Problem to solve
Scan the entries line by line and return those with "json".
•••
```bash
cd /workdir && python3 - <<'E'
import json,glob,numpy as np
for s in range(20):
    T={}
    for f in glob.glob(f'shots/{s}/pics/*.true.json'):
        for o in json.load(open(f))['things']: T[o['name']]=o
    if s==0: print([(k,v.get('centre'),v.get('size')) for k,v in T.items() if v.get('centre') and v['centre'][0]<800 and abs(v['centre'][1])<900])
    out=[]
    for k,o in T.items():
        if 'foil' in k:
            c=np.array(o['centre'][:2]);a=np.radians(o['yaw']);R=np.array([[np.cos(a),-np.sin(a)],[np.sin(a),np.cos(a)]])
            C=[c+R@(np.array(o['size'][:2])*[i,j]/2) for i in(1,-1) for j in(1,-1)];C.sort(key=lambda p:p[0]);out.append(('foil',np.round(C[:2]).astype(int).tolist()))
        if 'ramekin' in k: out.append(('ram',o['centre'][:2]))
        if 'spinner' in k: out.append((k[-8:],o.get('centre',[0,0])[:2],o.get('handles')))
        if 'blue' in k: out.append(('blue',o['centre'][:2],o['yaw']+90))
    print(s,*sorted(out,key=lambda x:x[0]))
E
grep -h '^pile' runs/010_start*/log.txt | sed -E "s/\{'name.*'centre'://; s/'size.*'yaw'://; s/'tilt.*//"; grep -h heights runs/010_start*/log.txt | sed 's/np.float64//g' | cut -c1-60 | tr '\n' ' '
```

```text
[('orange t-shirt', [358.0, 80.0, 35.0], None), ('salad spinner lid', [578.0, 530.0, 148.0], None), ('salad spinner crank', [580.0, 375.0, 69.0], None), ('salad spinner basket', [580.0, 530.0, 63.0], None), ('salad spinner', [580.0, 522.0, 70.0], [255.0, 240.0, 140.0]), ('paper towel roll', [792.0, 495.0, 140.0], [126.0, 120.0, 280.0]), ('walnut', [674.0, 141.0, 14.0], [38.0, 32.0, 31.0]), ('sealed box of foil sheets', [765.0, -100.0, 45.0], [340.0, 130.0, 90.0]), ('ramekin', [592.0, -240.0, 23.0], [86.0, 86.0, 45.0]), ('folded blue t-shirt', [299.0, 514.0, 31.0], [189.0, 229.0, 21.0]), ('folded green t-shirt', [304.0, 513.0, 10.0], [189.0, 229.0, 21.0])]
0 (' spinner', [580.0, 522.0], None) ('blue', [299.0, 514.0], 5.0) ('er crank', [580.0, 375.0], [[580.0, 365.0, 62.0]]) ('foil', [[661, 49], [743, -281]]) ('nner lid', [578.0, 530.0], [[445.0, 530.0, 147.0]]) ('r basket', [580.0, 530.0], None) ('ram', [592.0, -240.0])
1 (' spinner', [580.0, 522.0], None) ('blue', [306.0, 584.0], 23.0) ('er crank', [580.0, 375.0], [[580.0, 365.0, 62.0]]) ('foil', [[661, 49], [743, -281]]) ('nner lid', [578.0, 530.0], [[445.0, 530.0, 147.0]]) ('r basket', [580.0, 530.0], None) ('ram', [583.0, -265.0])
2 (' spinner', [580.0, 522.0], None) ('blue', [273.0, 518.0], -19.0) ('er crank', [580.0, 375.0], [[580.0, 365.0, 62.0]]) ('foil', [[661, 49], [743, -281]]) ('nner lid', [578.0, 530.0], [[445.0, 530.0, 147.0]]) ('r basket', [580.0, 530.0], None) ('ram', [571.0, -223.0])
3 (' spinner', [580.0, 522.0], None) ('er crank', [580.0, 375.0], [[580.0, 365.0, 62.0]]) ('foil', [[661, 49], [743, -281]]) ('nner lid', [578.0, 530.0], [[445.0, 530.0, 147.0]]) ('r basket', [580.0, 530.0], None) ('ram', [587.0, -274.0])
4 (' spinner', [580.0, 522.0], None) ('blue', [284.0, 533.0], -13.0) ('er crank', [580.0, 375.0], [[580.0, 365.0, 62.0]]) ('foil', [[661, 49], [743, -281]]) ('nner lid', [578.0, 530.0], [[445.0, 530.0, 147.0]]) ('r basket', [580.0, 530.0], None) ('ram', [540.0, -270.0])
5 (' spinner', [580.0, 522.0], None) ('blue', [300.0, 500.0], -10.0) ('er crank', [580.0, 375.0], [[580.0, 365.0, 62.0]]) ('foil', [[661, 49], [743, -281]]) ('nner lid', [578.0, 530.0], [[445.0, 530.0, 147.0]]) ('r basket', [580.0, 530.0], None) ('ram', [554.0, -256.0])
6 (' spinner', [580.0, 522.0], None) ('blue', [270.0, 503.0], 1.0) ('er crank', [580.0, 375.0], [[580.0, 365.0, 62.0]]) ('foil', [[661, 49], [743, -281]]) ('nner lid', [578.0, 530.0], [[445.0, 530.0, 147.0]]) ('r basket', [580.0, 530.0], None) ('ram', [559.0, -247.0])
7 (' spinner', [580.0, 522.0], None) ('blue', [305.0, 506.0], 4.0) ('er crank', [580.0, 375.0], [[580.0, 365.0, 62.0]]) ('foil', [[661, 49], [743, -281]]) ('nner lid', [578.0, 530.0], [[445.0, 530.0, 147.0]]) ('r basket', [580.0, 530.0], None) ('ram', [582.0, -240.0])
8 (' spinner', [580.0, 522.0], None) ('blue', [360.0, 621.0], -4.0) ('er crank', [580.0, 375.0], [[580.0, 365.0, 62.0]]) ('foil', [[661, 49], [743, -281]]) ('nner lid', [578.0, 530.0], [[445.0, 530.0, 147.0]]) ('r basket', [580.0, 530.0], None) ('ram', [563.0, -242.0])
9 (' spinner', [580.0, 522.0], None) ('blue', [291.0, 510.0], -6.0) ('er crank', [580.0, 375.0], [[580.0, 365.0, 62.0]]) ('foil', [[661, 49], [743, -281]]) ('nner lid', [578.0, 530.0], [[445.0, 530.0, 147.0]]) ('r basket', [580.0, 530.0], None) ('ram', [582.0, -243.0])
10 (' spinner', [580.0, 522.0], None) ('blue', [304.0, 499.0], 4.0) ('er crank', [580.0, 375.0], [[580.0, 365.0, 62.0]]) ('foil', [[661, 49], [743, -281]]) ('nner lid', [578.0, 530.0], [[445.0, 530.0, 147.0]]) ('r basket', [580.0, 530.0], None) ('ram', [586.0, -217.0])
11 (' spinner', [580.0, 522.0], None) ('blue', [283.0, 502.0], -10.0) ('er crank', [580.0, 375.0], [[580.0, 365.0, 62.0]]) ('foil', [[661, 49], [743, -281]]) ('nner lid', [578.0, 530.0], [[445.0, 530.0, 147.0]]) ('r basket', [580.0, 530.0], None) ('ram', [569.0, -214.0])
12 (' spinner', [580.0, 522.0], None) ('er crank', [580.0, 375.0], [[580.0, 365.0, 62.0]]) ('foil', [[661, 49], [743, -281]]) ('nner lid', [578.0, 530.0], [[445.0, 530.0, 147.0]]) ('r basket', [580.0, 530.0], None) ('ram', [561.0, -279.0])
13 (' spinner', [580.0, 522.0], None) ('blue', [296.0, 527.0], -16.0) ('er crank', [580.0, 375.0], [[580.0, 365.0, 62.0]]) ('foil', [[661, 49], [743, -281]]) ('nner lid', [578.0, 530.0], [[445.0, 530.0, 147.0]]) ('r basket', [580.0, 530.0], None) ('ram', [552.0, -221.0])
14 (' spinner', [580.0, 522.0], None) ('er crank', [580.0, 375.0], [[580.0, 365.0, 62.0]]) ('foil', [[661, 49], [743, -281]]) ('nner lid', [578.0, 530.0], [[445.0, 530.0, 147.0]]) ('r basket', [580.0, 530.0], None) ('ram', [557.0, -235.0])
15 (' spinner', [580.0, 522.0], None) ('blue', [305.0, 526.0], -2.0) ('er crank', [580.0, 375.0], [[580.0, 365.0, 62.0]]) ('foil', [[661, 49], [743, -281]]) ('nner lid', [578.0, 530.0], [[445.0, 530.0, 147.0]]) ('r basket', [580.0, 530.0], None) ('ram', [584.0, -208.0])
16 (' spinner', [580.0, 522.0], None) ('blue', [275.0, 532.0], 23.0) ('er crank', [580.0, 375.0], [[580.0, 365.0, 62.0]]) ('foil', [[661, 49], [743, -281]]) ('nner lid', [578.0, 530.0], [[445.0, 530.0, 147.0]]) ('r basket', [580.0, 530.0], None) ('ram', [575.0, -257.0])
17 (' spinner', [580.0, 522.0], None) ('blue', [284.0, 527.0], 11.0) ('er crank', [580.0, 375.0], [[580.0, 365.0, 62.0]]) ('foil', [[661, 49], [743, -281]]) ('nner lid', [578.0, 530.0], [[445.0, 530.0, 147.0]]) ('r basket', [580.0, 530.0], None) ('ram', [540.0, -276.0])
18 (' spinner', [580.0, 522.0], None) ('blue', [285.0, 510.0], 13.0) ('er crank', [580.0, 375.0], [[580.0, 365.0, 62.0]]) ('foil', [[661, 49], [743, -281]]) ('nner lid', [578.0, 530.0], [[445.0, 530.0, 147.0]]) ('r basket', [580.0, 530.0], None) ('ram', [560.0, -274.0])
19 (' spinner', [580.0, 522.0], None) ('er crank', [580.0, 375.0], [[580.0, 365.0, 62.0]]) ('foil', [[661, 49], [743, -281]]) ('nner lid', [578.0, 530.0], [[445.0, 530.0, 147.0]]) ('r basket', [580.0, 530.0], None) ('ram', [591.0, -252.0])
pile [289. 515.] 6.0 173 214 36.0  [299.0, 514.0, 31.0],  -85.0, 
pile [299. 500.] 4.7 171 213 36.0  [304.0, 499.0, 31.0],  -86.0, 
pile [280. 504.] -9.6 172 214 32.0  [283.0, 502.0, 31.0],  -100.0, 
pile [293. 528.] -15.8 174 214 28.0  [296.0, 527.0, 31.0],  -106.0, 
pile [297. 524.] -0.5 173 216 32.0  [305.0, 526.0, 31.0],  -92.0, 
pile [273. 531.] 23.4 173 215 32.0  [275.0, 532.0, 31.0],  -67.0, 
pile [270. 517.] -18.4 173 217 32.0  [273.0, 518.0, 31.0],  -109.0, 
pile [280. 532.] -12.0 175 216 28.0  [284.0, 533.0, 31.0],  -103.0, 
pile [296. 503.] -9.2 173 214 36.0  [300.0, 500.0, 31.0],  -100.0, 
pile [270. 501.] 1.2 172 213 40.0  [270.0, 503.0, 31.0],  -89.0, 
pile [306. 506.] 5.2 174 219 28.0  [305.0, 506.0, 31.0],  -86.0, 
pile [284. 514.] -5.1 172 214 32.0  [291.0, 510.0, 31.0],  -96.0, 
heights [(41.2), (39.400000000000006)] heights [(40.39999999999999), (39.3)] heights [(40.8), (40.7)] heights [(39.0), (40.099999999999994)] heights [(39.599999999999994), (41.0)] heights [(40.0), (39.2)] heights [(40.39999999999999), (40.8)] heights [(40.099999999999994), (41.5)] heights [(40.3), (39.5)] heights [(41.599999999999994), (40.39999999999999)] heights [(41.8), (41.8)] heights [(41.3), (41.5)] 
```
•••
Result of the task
import json,glob,numpy as np
    for f in glob.glob(f'shots/{s}/pics/*.true.json'):
        for o in json.load(open(f))['things']: T[o['name']]=o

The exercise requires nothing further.